Trellis Source Coding Methods for Low Rates and Short Blocks

Sammanfattning: Trellis quantization is a finite state machine based method for data compression. It is mainly applied to quantizing noise-like sources. In this thesis new trellis codes suitable for low rate quantization are derived. Rate-distortion theory predicts source coding performance, but unfortunately provides only limited insight in how to construct good codes. In general, good trellis source codes combine a good trellis structure with suitable reproducer values. Further, to obtain excellent performance good codes must be combined with suitable trellis search algorithms. All these code design topics are addressed in the thesis. The new contributions can be divided into four main parts. The first considers the pure form trellis coding problem, i.e., trellis code constructions consisting of a single trellis populated by reproducer letters. These codes do not require further processing such as entropy coding. Entropy-constrained trellis codes are treated separately. We compare a method based on simple scaling of the set of reproducer values to constructions with individually optimized reproducer levels. Results show that the proposed methods are competitive with the best in the literature. Many real-life systems for data transmission are based on short information blocks and it is shown that the Viterbi search algorithm is not suitable for such short source sequences.
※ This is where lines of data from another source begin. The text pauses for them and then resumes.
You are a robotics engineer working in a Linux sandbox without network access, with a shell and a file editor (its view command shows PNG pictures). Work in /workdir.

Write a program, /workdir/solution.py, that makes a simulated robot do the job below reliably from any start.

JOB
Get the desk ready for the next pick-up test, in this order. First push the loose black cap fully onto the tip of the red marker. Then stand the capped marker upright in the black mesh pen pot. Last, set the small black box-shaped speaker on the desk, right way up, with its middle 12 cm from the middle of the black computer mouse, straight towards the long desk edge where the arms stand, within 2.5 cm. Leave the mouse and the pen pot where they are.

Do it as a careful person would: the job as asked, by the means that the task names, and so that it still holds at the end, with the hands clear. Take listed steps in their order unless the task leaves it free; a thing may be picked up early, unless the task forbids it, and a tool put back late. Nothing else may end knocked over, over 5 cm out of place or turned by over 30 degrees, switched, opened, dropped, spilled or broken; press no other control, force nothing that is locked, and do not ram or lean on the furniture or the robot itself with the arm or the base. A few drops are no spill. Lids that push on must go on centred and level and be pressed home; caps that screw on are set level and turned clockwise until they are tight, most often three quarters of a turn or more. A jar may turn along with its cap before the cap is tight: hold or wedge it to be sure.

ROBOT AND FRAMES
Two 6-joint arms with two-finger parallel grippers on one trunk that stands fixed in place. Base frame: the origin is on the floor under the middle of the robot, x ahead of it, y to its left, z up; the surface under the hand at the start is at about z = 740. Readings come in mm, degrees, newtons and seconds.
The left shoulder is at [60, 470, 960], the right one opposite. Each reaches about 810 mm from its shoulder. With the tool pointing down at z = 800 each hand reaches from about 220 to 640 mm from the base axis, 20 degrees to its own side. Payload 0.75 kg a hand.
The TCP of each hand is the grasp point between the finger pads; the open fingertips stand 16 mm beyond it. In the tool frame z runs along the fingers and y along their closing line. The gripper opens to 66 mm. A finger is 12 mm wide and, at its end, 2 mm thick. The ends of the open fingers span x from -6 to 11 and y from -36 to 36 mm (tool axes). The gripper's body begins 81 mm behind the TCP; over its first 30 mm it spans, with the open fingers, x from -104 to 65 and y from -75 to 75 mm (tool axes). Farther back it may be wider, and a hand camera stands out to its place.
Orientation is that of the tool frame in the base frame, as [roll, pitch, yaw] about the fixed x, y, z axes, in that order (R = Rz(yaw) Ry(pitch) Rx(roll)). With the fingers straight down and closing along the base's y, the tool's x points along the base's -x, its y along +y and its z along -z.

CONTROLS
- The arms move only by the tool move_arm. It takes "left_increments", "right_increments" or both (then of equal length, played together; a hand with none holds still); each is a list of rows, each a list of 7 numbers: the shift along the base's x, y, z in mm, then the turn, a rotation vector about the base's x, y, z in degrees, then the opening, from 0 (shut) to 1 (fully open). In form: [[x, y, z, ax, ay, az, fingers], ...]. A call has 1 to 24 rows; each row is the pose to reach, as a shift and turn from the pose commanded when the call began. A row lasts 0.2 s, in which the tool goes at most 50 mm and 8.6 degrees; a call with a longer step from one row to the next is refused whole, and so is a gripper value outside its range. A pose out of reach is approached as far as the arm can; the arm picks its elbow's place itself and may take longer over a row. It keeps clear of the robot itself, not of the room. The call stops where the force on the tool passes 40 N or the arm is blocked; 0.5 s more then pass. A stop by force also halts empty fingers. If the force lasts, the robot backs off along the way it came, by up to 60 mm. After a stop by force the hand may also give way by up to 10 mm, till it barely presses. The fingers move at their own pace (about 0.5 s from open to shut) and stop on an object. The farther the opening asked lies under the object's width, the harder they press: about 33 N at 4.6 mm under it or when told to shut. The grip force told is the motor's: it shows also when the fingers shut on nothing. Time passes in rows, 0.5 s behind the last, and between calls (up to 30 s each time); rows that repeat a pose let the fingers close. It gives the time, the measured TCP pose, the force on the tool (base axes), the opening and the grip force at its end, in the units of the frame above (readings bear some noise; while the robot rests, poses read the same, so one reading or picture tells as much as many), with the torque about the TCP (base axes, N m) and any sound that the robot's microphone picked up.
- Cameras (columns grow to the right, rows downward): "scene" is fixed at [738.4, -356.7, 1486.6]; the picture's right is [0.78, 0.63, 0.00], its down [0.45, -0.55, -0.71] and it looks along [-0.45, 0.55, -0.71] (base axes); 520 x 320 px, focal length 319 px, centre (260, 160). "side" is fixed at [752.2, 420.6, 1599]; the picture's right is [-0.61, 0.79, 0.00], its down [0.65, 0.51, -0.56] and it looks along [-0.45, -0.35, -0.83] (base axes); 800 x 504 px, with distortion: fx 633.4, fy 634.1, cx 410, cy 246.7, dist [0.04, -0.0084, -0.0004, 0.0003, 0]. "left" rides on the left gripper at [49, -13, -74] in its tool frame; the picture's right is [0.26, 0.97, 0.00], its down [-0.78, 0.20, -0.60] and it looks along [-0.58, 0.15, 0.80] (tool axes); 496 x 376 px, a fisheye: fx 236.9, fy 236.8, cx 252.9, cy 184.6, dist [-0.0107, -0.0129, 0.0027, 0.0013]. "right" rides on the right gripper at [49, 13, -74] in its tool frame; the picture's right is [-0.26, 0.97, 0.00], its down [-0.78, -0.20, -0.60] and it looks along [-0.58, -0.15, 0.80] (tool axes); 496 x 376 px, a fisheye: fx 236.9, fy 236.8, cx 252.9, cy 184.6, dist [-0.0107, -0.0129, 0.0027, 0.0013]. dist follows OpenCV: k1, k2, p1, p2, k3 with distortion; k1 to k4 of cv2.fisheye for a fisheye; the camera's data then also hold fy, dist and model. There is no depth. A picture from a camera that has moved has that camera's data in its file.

Instead we propose a method based on the tailbiting BCJR algorithm and derive it from rate-distortion theoretic arguments. The thesis provides one of the first major studies of the tailbiting BCJR algorithm for source coding. In the final part of the thesis the new trellis codes are applied to image coding. All trellises have in common a code design based on linear congruential (LC) recursions. These are the key elements in pseudo-random number generators. Here they are used to associate the trellis branches with reproducer values. LC trellis codes are easy to generate and analyze. In addition to competitive performance the new codes easily adapt to different sources, state sizes, and coding rates. We also point out two label correlation measurements that predict good trellis code performance.